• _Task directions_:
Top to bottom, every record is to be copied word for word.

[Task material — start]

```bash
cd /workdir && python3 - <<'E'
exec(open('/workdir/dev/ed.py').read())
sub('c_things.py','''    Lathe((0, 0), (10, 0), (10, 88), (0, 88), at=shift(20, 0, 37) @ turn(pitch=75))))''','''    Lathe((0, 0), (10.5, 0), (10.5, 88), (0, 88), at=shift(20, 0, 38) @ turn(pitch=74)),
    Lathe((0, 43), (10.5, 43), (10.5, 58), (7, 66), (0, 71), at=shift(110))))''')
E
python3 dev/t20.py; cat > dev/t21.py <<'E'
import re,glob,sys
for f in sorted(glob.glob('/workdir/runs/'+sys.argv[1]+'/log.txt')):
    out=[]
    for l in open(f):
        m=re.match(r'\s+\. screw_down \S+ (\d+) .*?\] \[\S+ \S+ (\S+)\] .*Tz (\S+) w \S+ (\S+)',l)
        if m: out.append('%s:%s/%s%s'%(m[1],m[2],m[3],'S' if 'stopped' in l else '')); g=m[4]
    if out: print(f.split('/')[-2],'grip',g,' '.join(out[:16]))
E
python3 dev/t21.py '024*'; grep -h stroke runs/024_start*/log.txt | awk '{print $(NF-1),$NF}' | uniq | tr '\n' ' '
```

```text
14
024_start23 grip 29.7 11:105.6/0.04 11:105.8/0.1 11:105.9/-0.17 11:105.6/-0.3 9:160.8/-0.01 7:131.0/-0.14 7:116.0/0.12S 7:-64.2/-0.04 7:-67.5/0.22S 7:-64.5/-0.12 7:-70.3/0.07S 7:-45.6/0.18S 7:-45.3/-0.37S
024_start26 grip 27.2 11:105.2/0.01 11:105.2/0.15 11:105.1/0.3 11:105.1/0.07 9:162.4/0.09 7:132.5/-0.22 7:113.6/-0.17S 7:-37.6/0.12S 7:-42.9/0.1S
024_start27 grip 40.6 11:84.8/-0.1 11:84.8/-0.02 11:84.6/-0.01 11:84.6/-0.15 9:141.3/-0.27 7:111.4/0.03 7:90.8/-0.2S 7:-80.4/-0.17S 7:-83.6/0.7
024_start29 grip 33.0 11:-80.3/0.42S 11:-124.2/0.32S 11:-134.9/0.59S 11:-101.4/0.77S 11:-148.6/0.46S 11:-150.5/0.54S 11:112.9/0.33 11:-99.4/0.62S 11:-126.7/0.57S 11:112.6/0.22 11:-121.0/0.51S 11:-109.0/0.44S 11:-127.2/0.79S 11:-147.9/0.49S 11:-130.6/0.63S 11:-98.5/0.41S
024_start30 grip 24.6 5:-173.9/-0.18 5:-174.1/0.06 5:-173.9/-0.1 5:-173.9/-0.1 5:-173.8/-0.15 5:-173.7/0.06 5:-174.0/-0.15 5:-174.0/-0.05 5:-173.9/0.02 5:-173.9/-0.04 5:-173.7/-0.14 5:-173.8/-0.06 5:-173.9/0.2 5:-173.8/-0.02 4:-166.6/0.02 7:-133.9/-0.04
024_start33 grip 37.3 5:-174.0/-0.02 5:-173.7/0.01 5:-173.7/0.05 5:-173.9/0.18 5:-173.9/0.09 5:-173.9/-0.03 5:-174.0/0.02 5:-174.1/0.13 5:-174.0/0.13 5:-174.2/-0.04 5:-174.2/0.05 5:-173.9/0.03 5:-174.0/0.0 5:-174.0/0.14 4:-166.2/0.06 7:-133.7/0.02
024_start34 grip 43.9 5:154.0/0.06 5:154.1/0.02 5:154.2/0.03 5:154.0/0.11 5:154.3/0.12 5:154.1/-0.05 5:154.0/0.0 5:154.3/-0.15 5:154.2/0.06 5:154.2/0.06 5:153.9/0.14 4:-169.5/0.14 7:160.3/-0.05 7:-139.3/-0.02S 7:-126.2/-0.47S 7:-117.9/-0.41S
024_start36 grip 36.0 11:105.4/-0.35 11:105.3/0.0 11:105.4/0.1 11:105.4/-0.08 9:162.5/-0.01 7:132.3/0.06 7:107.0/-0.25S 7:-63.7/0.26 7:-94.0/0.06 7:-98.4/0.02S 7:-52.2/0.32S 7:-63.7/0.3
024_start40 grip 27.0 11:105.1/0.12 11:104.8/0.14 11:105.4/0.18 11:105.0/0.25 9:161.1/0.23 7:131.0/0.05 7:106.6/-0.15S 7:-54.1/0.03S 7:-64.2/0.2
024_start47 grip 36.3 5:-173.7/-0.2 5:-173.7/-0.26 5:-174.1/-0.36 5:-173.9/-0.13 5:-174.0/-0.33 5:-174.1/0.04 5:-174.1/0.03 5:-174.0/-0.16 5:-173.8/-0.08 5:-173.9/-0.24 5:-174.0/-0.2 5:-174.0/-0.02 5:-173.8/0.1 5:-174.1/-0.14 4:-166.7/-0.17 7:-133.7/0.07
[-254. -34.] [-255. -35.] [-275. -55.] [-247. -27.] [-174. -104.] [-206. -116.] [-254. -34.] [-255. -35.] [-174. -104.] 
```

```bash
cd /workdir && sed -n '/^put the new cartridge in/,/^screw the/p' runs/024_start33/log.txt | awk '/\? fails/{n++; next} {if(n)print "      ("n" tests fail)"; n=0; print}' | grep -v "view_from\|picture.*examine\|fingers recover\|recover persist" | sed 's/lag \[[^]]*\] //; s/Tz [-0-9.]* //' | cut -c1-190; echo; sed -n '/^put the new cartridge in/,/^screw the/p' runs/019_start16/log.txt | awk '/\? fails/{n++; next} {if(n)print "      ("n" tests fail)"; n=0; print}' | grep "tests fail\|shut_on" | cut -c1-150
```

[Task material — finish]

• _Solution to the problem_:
```bash
cd /workdir && python3 - <<'E'
exec(open('/workdir/dev/ed.py').read())
sub('c_things.py','''    Lathe((0, 0), (10, 0), (10, 88), (0, 88), at=shift(20, 0, 37) @ turn(pitch=75))))''','''    Lathe((0, 0), (10.5, 0), (10.5, 88), (0, 88), at=shift(20, 0, 38) @ turn(pitch=74)),
    Lathe((0, 43), (10.5, 43), (10.5, 58), (7, 66), (0, 71), at=shift(110))))''')
E
python3 dev/t20.py; cat > dev/t21.py <<'E'
import re,glob,sys
for f in sorted(glob.glob('/workdir/runs/'+sys.argv[1]+'/log.txt')):
    out=[]
    for l in open(f):
        m=re.match(r'\s+\. screw_down \S+ (\d+) .*?\] \[\S+ \S+ (\S+)\] .*Tz (\S+) w \S+ (\S+)',l)
        if m: out.append('%s:%s/%s%s'%(m[1],m[2],m[3],'S' if 'stopped' in l else '')); g=m[4]
    if out: print(f.split('/')[-2],'grip',g,' '.join(out[:16]))
E
python3 dev/t21.py '024*'; grep -h stroke runs/024_start*/log.txt | awk '{print $(NF-1),$NF}' | uniq | tr '\n' ' '
```

```text
14
024_start23 grip 29.7 11:105.6/0.04 11:105.8/0.1 11:105.9/-0.17 11:105.6/-0.3 9:160.8/-0.01 7:131.0/-0.14 7:116.0/0.12S 7:-64.2/-0.04 7:-67.5/0.22S 7:-64.5/-0.12 7:-70.3/0.07S 7:-45.6/0.18S 7:-45.3/-0.37S
024_start26 grip 27.2 11:105.2/0.01 11:105.2/0.15 11:105.1/0.3 11:105.1/0.07 9:162.4/0.09 7:132.5/-0.22 7:113.6/-0.17S 7:-37.6/0.12S 7:-42.9/0.1S
024_start27 grip 40.6 11:84.8/-0.1 11:84.8/-0.02 11:84.6/-0.01 11:84.6/-0.15 9:141.3/-0.27 7:111.4/0.03 7:90.8/-0.2S 7:-80.4/-0.17S 7:-83.6/0.7
024_start29 grip 33.0 11:-80.3/0.42S 11:-124.2/0.32S 11:-134.9/0.59S 11:-101.4/0.77S 11:-148.6/0.46S 11:-150.5/0.54S 11:112.9/0.33 11:-99.4/0.62S 11:-126.7/0.57S 11:112.6/0.22 11:-121.0/0.51S 11:-109.0/0.44S 11:-127.2/0.79S 11:-147.9/0.49S 11:-130.6/0.63S 11:-98.5/0.41S
024_start30 grip 24.6 5:-173.9/-0.18 5:-174.1/0.06 5:-173.9/-0.1 5:-173.9/-0.1 5:-173.8/-0.15 5:-173.7/0.06 5:-174.0/-0.15 5:-174.0/-0.05 5:-173.9/0.02 5:-173.9/-0.04 5:-173.7/-0.14 5:-173.8/-0.06 5:-173.9/0.2 5:-173.8/-0.02 4:-166.6/0.02 7:-133.9/-0.04
024_start33 grip 37.3 5:-174.0/-0.02 5:-173.7/0.01 5:-173.7/0.05 5:-173.9/0.18 5:-173.9/0.09 5:-173.9/-0.03 5:-174.0/0.02 5:-174.1/0.13 5:-174.0/0.13 5:-174.2/-0.04 5:-174.2/0.05 5:-173.9/0.03 5:-174.0/0.0 5:-174.0/0.14 4:-166.2/0.06 7:-133.7/0.02
024_start34 grip 43.9 5:154.0/0.06 5:154.1/0.02 5:154.2/0.03 5:154.0/0.11 5:154.3/0.12 5:154.1/-0.05 5:154.0/0.0 5:154.3/-0.15 5:154.2/0.06 5:154.2/0.06 5:153.9/0.14 4:-169.5/0.14 7:160.3/-0.05 7:-139.3/-0.02S 7:-126.2/-0.47S 7:-117.9/-0.41S
024_start36 grip 36.0 11:105.4/-0.35 11:105.3/0.0 11:105.4/0.1 11:105.4/-0.08 9:162.5/-0.01 7:132.3/0.06 7:107.0/-0.25S 7:-63.7/0.26 7:-94.0/0.06 7:-98.4/0.02S 7:-52.2/0.32S 7:-63.7/0.3
024_start40 grip 27.0 11:105.1/0.12 11:104.8/0.14 11:105.4/0.18 11:105.0/0.25 9:161.1/0.23 7:131.0/0.05 7:106.6/-0.15S 7:-54.1/0.03S 7:-64.2/0.2
024_start47 grip 36.3 5:-173.7/-0.2 5:-173.7/-0.26 5:-174.1/-0.36 5:-173.9/-0.13 5:-174.0/-0.33 5:-174.1/0.04 5:-174.1/0.03 5:-174.0/-0.16 5:-173.8/-0.08 5:-173.9/-0.24 5:-174.0/-0.2 5:-174.0/-0.02 5:-173.8/0.1 5:-174.1/-0.14 4:-166.7/-0.17 7:-133.7/0.07
[-254. -34.] [-255. -35.] [-275. -55.] [-247. -27.] [-174. -104.] [-206. -116.] [-254. -34.] [-255. -35.] [-174. -104.] 
```

```bash
cd /workdir && sed -n '/^put the new cartridge in/,/^screw the/p' runs/024_start33/log.txt | awk '/\? fails/{n++; next} {if(n)print "      ("n" tests fail)"; n=0; print}' | grep -v "view_from\|picture.*examine\|fingers recover\|recover persist" | sed 's/lag \[[^]]*\] //; s/Tz [-0-9.]* //' | cut -c1-190; echo; sed -n '/^put the new cartridge in/,/^screw the/p' runs/019_start16/log.txt | awk '/\? fails/{n++; next} {if(n)print "      ("n" tests fail)"; n=0; print}' | grep "tests fail\|shut_on" | cut -c1-150
```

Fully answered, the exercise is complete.